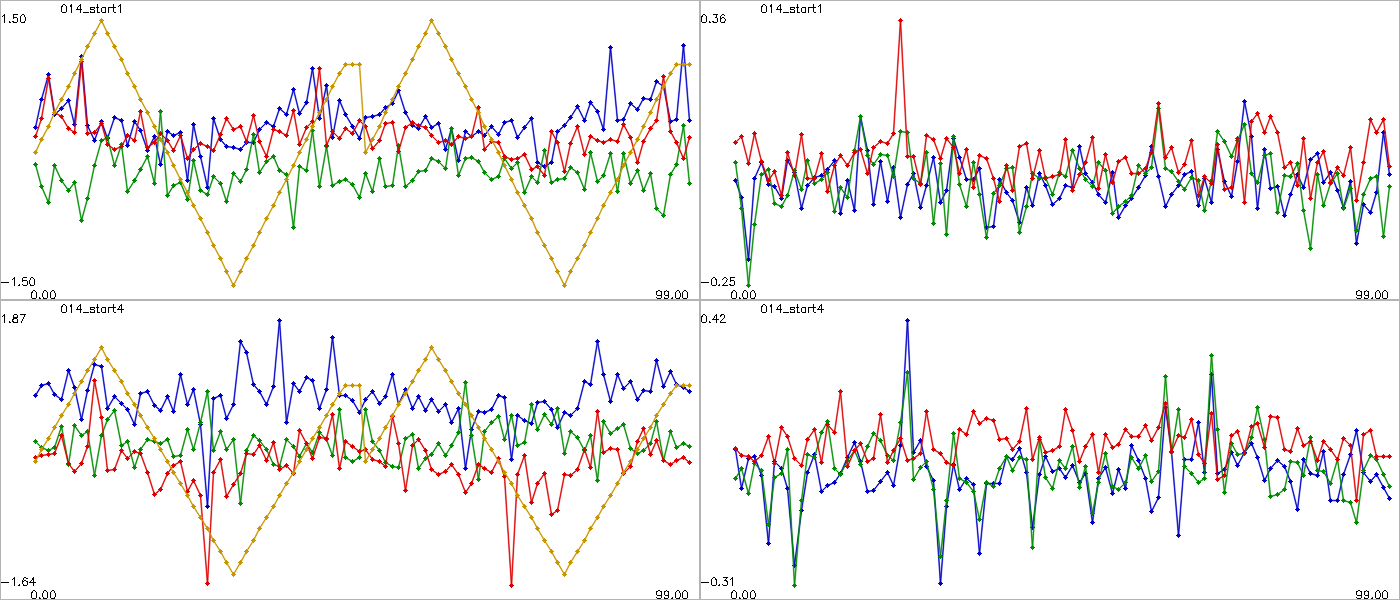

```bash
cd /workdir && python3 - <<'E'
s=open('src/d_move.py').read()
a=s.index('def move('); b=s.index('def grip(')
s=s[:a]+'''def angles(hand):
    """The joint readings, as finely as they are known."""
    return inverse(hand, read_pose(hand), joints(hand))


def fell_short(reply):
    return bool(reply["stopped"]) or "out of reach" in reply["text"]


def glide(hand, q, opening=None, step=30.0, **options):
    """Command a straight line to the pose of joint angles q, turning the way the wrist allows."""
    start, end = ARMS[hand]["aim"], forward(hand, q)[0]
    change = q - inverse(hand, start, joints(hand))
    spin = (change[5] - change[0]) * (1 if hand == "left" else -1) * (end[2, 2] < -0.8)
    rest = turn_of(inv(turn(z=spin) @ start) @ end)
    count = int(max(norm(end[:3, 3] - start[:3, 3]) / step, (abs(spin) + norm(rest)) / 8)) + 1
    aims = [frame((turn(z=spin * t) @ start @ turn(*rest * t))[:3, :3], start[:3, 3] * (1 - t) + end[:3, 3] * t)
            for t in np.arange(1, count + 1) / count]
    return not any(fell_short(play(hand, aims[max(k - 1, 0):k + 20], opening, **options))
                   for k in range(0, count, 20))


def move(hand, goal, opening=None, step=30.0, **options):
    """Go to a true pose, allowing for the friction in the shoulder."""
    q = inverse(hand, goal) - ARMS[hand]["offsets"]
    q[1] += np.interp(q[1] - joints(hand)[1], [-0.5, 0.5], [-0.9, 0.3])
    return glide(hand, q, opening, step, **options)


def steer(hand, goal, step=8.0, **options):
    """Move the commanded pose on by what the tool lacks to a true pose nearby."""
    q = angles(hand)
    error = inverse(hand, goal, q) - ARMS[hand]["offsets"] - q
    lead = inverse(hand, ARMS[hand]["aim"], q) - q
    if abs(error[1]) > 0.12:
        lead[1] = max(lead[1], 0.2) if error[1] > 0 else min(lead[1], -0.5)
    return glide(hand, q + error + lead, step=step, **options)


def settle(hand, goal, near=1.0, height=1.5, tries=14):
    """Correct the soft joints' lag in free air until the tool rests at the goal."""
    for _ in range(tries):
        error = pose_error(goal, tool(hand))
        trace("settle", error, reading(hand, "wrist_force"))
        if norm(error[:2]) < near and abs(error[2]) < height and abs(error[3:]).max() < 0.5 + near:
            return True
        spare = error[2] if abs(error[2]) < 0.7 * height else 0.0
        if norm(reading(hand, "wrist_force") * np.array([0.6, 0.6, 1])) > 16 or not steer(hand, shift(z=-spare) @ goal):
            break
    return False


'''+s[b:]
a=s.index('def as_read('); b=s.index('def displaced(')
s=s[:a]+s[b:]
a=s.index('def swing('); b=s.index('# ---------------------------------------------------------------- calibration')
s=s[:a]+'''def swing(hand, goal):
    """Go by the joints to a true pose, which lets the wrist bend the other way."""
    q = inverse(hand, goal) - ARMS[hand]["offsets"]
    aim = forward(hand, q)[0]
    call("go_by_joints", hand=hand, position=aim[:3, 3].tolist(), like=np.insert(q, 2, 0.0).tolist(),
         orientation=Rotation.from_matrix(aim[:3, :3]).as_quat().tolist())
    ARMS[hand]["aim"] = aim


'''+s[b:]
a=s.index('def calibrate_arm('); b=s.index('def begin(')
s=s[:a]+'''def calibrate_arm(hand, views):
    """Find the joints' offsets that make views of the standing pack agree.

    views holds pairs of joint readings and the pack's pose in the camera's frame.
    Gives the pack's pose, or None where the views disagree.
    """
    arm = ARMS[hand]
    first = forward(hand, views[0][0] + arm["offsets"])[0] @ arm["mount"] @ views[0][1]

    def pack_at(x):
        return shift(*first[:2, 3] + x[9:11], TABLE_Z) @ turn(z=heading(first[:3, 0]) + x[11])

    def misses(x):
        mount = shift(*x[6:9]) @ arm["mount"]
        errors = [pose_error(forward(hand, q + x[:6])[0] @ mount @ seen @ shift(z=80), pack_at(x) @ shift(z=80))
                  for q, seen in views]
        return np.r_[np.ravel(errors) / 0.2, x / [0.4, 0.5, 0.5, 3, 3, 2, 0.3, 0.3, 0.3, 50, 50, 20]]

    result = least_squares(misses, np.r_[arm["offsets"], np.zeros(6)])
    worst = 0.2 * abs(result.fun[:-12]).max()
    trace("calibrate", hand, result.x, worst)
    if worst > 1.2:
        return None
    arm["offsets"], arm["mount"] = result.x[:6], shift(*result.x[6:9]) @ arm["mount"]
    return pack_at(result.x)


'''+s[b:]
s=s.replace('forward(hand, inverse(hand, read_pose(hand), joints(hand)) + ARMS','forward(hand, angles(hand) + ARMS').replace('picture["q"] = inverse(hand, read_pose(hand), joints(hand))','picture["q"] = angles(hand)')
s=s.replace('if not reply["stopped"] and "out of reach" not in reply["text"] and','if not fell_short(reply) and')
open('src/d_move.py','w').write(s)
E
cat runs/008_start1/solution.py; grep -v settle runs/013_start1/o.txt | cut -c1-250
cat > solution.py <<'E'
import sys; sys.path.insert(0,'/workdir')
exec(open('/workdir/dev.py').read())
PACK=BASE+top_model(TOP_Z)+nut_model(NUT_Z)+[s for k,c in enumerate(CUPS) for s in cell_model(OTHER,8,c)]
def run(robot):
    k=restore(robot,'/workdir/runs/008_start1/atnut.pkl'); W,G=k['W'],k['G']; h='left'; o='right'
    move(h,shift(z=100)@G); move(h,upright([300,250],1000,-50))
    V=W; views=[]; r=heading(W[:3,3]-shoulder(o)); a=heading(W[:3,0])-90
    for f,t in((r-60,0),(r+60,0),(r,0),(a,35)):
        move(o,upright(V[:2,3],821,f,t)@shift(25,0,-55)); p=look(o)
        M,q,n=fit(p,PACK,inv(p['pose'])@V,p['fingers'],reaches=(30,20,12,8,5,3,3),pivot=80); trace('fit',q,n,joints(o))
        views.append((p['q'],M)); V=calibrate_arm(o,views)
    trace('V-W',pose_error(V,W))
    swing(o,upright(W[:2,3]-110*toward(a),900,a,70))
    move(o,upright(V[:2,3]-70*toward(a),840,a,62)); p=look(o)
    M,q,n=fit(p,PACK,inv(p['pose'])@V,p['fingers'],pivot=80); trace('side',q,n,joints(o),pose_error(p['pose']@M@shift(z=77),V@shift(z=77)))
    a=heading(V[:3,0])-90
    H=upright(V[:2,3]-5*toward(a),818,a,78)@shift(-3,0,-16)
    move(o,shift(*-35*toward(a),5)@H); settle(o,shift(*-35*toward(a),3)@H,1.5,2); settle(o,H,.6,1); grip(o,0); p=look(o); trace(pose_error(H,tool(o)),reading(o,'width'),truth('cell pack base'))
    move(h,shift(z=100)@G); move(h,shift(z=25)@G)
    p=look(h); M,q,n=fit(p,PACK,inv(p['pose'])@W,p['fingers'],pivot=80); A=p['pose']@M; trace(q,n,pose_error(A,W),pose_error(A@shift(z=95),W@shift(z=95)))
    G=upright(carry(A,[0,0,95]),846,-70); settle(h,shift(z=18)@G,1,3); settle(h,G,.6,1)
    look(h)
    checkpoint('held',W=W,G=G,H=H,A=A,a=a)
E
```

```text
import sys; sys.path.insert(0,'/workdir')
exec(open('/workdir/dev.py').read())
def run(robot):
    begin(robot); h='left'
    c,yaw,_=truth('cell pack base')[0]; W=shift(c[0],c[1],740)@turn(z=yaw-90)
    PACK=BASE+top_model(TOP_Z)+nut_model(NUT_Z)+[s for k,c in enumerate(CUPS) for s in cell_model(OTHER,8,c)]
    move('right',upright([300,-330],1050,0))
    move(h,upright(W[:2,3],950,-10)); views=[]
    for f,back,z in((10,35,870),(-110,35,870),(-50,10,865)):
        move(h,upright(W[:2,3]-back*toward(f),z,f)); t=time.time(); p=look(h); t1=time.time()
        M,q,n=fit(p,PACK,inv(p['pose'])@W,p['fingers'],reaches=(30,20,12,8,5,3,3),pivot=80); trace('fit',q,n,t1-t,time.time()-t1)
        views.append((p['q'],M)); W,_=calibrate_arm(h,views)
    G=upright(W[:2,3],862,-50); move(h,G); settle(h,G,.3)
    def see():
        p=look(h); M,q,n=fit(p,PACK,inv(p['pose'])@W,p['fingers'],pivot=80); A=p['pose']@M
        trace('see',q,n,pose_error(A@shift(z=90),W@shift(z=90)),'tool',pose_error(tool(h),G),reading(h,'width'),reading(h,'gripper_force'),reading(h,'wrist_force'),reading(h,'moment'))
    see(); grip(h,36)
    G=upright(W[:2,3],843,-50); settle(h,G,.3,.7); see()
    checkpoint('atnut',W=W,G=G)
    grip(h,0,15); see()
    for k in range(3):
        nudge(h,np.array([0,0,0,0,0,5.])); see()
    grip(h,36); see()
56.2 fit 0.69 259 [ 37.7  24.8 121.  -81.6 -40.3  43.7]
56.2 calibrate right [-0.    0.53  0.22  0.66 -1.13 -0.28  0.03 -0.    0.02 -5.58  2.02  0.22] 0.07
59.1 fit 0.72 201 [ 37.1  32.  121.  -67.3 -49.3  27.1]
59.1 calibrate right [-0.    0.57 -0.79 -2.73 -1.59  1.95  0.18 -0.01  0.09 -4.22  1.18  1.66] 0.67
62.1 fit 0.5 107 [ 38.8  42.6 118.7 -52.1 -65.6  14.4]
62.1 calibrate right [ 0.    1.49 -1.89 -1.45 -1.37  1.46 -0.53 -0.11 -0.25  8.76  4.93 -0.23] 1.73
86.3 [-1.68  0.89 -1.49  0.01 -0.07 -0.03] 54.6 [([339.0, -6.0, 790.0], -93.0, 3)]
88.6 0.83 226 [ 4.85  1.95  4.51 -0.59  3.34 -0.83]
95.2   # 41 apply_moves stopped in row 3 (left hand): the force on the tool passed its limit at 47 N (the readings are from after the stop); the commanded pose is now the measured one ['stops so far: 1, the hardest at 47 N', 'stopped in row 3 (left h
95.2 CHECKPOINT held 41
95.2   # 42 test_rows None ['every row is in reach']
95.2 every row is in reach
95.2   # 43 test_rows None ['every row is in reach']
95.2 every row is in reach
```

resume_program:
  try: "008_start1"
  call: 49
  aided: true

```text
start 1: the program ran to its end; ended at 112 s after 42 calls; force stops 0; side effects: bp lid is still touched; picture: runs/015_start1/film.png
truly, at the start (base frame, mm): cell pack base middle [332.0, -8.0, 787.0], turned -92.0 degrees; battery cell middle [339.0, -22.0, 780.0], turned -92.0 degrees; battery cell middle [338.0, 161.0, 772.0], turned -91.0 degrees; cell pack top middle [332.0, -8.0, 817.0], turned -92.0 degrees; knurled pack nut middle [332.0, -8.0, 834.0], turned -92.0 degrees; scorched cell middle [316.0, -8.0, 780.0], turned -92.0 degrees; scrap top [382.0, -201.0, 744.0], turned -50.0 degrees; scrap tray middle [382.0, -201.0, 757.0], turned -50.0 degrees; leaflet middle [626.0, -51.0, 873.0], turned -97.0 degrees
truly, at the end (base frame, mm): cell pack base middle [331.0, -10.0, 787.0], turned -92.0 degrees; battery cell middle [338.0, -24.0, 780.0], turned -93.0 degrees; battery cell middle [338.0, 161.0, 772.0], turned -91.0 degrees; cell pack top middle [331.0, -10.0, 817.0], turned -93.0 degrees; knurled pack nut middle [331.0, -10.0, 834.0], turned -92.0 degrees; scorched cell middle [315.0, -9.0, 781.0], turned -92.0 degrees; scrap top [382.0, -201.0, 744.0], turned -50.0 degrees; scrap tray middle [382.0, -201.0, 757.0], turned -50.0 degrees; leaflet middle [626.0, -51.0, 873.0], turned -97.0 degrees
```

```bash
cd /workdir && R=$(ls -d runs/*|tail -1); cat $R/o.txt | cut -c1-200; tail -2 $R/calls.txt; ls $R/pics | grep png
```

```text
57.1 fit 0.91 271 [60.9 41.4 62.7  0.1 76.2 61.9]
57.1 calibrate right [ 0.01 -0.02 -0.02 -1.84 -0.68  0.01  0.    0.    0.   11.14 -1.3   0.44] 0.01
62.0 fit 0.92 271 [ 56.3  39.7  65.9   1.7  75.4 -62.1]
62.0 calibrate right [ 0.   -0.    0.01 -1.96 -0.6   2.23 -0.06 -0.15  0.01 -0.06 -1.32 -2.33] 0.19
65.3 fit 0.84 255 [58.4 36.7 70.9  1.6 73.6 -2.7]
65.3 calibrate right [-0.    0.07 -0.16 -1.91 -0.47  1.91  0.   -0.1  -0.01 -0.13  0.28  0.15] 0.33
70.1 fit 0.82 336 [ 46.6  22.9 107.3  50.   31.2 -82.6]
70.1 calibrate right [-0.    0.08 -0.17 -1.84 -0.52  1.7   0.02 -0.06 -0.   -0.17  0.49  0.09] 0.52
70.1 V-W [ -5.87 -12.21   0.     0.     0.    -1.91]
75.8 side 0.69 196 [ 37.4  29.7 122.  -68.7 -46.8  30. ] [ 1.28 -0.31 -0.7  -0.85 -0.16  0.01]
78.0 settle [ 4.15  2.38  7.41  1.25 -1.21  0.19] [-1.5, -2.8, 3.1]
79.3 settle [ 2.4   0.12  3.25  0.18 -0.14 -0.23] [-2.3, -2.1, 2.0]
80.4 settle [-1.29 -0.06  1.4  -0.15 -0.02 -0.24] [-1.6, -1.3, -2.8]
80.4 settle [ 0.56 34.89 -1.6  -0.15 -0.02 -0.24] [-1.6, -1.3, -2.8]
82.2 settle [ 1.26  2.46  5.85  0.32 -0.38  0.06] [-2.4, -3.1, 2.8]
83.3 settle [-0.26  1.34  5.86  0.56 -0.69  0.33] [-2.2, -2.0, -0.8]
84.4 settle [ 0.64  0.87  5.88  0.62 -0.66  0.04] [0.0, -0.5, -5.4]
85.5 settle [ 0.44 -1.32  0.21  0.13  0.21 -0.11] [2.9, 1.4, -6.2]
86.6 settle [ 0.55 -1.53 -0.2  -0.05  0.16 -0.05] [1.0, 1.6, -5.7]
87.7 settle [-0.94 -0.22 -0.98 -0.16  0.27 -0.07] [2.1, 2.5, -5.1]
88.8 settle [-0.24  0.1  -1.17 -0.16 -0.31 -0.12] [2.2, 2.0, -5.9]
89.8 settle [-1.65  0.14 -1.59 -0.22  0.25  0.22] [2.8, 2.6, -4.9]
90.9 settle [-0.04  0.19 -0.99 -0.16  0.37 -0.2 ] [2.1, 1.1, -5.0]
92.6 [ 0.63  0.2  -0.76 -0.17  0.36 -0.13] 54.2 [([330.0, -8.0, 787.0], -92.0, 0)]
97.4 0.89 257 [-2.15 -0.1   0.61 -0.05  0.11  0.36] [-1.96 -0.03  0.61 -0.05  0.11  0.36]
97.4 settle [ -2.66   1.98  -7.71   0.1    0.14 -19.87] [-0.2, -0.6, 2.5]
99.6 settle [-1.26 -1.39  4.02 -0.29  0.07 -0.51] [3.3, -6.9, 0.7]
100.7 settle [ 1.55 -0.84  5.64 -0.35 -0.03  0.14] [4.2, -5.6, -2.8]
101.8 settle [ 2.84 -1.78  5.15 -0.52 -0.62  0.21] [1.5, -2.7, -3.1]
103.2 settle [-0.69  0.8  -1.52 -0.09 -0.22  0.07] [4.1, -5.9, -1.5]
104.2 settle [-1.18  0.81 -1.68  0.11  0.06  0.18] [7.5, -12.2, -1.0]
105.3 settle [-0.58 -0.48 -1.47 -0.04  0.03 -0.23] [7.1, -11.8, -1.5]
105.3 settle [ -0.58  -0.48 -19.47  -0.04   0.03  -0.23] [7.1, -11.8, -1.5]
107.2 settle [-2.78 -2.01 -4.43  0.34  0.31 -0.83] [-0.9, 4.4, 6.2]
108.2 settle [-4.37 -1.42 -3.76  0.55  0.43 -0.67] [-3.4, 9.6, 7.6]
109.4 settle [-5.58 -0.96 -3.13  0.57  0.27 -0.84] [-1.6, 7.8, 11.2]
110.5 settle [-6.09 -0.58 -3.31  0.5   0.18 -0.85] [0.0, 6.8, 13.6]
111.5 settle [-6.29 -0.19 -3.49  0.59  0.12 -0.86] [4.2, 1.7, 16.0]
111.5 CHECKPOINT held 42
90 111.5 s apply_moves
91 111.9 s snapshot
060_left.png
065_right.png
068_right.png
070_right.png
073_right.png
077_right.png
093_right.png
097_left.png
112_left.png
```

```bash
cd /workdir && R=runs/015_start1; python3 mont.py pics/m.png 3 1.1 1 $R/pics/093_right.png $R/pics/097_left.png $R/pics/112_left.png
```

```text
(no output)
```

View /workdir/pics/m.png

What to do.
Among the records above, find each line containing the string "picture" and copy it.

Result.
s=s.replace('forward(hand, inverse(hand, read_pose(hand), joints(hand)) + ARMS','forward(hand, angles(hand) + ARMS').replace('picture["q"] = inverse(hand, read_pose(hand), joints(hand))','picture["q"] = angles(hand)')
start 1: the program ran to its end; ended at 112 s after 42 calls; force stops 0; side effects: bp lid is still touched; picture: runs/015_start1/film.png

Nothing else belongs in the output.